It was a grey, rainy day when we found our way to Culloden Moor near Inverness. The site of the last battle fought on British soil has been preserved, not without difficulties over the years, by the National Trust of Scotland. Properties in private hands had to be acquired, a slow process. Many clan organizations and corporate donors have assisted financially for the Culloden Battlefield Memorial Project (we noted Garfield Weston among them).
If you have the slightest Scottish blood, you’ve likely heard of Culloden: the defeat of Bonnie Prince Charlie; the slaughter of the Jacobite army; the subsequent savage attempt at genocide by Butcher Billy, the Duke of Cumberland; the final disintegration of the clan system. The date of 16 April 1746 lives long in memory wherever Highlanders dispersed.
Lindsey Bowditch et al., Hilary Horrocks, ed., Cuil Lodair/Culloden (Edinburgh: The National Trust for Scotland, 2010), 6.
The Culloden Visitors’ Centre was recently rebuilt with a roomy cafĂ© and large shop; recordings are available for walking the field itself and each monument thereon. A multi-media walk-through in the Centre details both the government and the Jacobite views of events leading to the climactic battle, very informative with contemporary citations. It’s good that we allowed plenty of time for lingering and absorbing. My disappointment was in the room that proposes to give you a sense of the battle, with sound and film on all four sides to capture the essence. Maybe it works for others, but it didn’t come close for me, because ...

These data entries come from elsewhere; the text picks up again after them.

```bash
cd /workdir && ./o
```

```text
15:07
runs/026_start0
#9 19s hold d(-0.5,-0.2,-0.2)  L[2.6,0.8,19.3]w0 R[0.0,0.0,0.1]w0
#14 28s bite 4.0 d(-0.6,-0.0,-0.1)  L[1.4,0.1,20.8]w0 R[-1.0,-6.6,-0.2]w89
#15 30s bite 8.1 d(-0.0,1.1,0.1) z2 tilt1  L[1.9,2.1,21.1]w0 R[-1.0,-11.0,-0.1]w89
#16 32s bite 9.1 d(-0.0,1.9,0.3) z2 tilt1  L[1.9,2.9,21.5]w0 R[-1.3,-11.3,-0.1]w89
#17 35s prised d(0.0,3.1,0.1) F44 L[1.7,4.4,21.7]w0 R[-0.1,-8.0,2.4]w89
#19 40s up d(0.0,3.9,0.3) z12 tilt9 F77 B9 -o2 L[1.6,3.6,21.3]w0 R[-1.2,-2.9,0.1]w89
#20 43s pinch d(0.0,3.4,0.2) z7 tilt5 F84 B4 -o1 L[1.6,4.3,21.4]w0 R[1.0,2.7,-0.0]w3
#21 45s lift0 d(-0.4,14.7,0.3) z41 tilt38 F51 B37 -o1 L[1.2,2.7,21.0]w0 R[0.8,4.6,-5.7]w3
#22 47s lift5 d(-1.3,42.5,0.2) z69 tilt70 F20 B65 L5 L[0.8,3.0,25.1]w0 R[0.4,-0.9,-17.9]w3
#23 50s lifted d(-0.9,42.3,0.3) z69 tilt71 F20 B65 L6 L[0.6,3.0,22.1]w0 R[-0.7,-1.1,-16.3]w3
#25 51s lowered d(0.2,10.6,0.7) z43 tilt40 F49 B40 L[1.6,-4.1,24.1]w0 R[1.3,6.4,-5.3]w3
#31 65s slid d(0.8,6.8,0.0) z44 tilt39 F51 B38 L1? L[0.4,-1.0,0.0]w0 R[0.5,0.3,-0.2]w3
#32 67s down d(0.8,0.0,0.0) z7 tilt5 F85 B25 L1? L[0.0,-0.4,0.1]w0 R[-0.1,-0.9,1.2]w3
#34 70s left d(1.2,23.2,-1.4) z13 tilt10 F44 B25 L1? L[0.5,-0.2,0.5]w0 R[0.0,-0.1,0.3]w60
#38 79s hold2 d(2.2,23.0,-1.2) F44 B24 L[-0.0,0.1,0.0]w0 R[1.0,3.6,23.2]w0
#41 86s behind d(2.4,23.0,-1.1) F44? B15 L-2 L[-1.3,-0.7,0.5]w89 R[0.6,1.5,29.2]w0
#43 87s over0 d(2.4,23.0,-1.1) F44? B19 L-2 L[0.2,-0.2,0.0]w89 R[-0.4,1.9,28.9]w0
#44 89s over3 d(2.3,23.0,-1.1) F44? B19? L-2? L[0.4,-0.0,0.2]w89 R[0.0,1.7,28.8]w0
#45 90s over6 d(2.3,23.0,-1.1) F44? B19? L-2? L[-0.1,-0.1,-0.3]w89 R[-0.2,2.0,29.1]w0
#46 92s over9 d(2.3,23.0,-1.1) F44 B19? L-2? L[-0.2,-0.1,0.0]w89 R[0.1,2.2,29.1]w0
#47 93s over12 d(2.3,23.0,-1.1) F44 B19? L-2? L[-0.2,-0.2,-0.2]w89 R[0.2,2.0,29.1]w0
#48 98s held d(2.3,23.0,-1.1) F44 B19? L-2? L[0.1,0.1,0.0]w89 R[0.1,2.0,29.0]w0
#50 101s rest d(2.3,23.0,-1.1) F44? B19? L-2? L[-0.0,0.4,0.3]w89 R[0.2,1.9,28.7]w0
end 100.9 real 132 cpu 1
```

My “personal” history of Culloden began many years ago with John Prebble’s iconic book Culloden. Then I learned about, and rented, the amazing BBC film Culloden (a website worth reading if you’re Scots or a film fan) by Peter Watkins, based on Prebble’s meticulous research. Made in 1964, Watkins’ then-innovative device was to follow the action as if a television crew were present at the scene more than 250 years ago. It was one of the first films to employ documentary style of a historical event, and to my mind still the most stunning ever (static image below from the website hardly begins to give the sense of the action).
Nostalgia: In 1982 the Ontario Genealogical Society (OGS) held its Annual Seminar at the University of Guelph.
The theme was Scottish—what else? given the university’s renowned Scottish Studies program and its enviable McLaughlin Library collection, arguably the largest outside Scotland itself. Since OGS did not have a branch in Guelph at that time, three members agreed to run the event: Allan Hayne was the seminar chair, Harold Doan was the registrar, and yours truly was the program chair. My first thought was that we must have Donald Whyte. And so we did! It was perhaps his only invitation to Canada and he was as thrilled as we were. Happily for posterity, George Neville, then editor of OGS’ Families, colluded with Donald to publish his Canadian-visit diary in the same issue of Families with the seminar proceedings (Vol. 21, No. 4, 1982). Thus began Donald's fortuitous association with OGS.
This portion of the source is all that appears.